Pero el punto decisivo para que hubo nuevas readecuaciones de las relaciones de fuerza a nivel internacional fue la implosión de la URSS y el "cierre del paraguas" que cubría a las izquierdas en la guerra fría. Si bien en las últimas décadas el peligro comunista estaba contenido, recién con su réquiem, se garantiza que las relaciones de fuerza de las burguesías vuelvan a despejar su horizonte de un enemigo que las jaquea desde fuera (aún desde un "socialismo cuartelario") y que propone una alternativa de sociedad no utópica y no capitalista.

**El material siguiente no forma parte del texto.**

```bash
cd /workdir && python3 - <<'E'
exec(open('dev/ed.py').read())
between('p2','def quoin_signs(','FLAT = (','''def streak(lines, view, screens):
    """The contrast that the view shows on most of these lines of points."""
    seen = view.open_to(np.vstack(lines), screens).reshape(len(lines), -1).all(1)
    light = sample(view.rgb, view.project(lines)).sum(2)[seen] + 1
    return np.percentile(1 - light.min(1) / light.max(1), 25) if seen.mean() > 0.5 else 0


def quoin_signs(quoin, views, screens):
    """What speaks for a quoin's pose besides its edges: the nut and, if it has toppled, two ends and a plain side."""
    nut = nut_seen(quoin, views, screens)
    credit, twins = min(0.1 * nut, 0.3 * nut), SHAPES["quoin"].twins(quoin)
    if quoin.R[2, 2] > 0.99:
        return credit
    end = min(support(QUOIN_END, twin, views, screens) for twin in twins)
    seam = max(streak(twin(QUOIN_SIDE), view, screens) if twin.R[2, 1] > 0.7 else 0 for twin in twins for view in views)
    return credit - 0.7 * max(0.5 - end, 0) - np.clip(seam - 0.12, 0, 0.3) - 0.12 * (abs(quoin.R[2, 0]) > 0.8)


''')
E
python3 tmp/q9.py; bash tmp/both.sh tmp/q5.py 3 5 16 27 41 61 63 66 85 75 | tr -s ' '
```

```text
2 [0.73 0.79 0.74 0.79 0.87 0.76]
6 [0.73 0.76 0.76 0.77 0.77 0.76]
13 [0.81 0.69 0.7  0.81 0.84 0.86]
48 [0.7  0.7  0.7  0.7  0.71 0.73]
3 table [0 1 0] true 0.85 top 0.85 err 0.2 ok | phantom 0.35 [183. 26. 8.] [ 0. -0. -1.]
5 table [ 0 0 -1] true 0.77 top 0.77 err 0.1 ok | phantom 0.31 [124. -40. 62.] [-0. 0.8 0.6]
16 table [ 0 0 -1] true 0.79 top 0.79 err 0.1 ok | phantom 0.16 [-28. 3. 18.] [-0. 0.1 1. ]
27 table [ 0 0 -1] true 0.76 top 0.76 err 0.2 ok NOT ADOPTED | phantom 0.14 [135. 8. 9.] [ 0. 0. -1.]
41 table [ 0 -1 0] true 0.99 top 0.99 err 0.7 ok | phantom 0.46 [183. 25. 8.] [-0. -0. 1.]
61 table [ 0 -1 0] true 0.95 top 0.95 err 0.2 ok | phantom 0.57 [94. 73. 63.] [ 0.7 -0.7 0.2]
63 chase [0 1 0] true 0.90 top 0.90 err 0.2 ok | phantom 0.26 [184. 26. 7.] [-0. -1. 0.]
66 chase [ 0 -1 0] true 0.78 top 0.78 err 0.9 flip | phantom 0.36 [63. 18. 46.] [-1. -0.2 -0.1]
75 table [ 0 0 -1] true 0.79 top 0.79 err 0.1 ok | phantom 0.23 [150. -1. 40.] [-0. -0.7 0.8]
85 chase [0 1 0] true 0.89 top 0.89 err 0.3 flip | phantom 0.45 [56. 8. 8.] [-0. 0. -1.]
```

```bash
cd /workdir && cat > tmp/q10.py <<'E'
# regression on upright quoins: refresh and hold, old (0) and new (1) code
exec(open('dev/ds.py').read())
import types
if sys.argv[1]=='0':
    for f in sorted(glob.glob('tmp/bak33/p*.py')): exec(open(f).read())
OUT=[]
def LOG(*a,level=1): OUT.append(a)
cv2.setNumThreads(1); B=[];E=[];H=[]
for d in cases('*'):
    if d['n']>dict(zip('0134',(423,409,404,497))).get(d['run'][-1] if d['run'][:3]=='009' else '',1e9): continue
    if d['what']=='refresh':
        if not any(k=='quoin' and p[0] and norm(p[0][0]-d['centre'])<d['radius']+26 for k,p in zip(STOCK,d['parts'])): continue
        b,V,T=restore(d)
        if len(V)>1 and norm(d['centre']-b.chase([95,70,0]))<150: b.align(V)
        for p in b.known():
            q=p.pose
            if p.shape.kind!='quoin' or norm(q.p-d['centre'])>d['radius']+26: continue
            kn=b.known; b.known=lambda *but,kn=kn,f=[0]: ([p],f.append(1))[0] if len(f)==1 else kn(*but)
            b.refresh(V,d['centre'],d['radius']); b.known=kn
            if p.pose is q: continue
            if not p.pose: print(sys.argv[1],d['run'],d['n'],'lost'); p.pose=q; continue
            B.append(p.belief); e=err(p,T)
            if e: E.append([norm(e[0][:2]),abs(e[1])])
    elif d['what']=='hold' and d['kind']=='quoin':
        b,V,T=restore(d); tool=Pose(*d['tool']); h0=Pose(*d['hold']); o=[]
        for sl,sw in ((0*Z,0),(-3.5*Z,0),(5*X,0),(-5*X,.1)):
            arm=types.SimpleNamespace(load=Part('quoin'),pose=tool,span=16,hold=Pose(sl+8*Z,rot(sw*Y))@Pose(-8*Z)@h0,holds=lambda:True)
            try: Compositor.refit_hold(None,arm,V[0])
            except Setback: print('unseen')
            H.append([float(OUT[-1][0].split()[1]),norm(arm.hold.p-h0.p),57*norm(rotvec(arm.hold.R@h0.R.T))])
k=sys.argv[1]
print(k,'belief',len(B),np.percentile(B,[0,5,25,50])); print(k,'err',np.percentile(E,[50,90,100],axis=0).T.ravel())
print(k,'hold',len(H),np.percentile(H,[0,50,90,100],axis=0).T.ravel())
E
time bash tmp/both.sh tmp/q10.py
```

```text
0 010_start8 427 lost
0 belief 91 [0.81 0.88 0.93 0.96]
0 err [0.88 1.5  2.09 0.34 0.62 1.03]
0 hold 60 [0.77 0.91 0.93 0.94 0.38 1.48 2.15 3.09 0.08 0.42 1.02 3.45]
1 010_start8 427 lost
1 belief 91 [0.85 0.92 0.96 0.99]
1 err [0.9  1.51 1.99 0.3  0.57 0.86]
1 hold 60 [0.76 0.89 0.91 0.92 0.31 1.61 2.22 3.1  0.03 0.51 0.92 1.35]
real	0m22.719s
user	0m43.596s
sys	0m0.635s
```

Las burguesías -siguiendo a Smith- también aprenden más rápido, y lo que han aprendido es a respetar la fuerza del enemigo de clase. En efecto han"pagado" durante gran parte del siglo XX con una "externalidad negativa" de salarios en especie y diferidos a un invitado numeroso y molesto pero con fuerza internacional, amenazaba quedarse con más que una porción del ingreso.

¿Qué es lo que hoy el unipolarismo estadounidense y las multinacionales temen, como para volver a una situación de "ineficiencia de pleno empleo"? ¿Cuáles son sus incentivos a alimentar población excedente comparado con la mas barata solución neomaltusiana inducida por el sida, o los ataques preventivos a los Estados parias?